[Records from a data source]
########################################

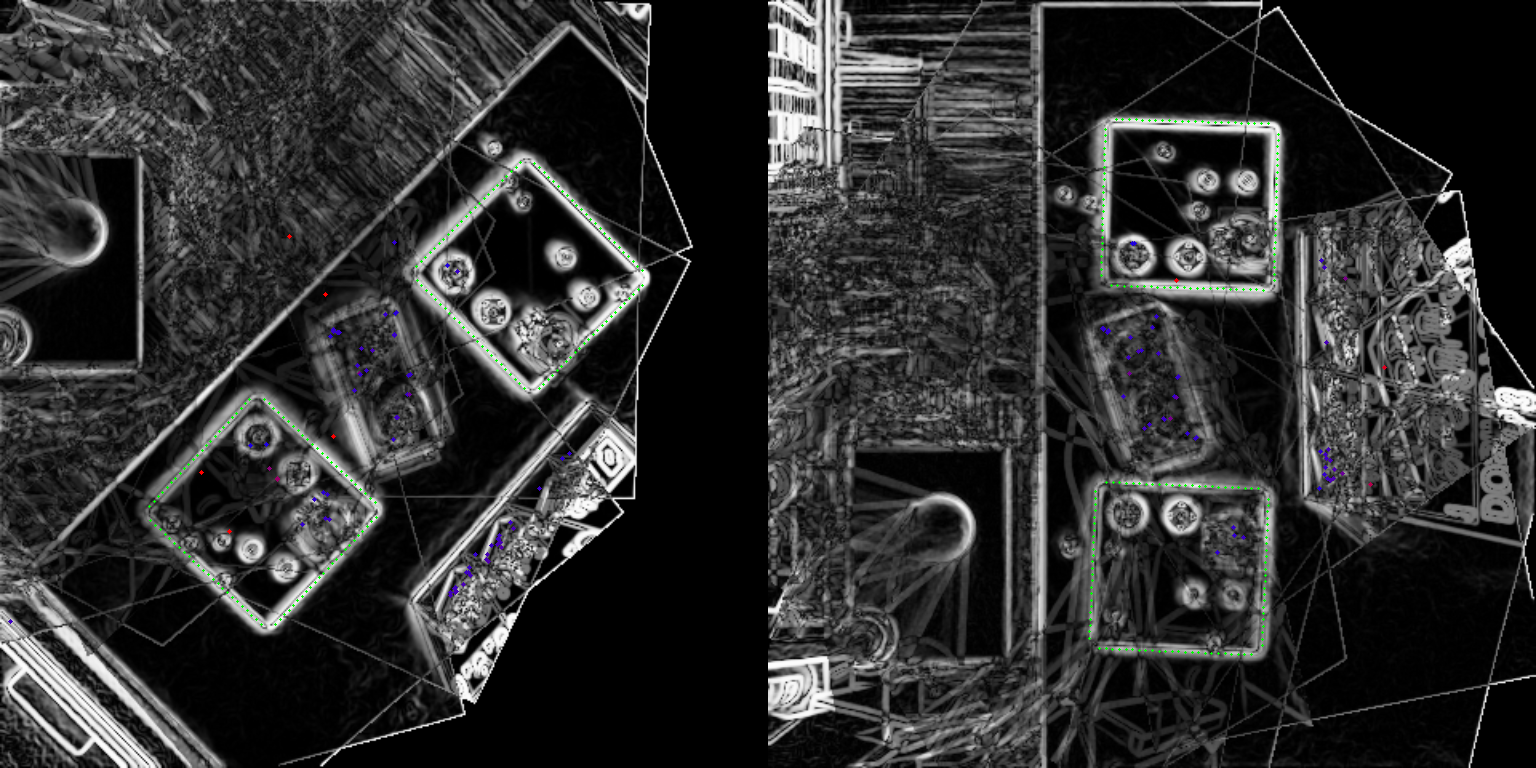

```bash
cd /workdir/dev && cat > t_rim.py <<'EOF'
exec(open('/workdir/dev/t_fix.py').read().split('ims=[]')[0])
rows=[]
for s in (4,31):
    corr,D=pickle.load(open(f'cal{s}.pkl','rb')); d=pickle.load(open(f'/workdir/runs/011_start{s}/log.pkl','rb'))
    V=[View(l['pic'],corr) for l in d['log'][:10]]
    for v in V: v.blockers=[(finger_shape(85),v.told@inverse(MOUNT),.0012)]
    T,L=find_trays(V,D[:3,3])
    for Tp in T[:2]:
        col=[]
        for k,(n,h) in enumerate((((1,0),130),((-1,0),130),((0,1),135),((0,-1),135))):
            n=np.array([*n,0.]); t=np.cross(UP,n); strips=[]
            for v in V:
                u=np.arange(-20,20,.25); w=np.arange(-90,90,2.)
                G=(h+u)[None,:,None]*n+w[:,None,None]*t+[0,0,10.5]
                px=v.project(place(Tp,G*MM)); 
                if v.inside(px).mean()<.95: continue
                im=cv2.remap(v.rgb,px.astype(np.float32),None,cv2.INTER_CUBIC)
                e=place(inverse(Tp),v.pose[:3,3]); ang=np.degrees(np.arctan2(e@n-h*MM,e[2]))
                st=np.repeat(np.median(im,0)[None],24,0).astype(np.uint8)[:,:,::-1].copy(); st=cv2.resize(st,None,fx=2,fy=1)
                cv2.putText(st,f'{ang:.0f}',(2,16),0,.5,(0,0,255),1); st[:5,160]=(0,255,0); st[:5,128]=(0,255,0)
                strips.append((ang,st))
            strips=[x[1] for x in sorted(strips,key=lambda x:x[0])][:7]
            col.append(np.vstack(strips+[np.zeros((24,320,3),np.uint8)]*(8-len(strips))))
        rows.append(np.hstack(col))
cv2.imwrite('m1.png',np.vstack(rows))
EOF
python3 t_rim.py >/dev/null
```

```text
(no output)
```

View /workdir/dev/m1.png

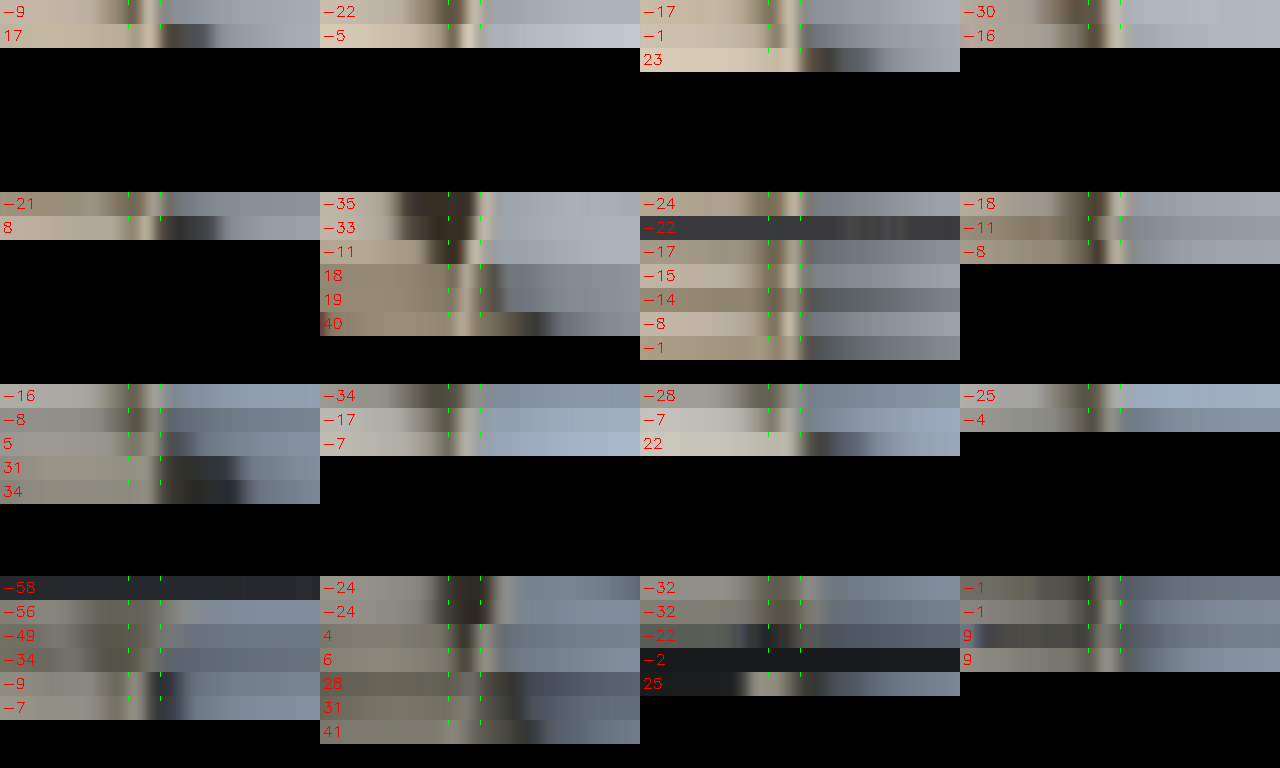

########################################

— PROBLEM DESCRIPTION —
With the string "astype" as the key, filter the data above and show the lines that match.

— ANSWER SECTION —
                im=cv2.remap(v.rgb,px.astype(np.float32),None,cv2.INTER_CUBIC)
                st=np.repeat(np.median(im,0)[None],24,0).astype(np.uint8)[:,:,::-1].copy(); st=cv2.resize(st,None,fx=2,fy=1)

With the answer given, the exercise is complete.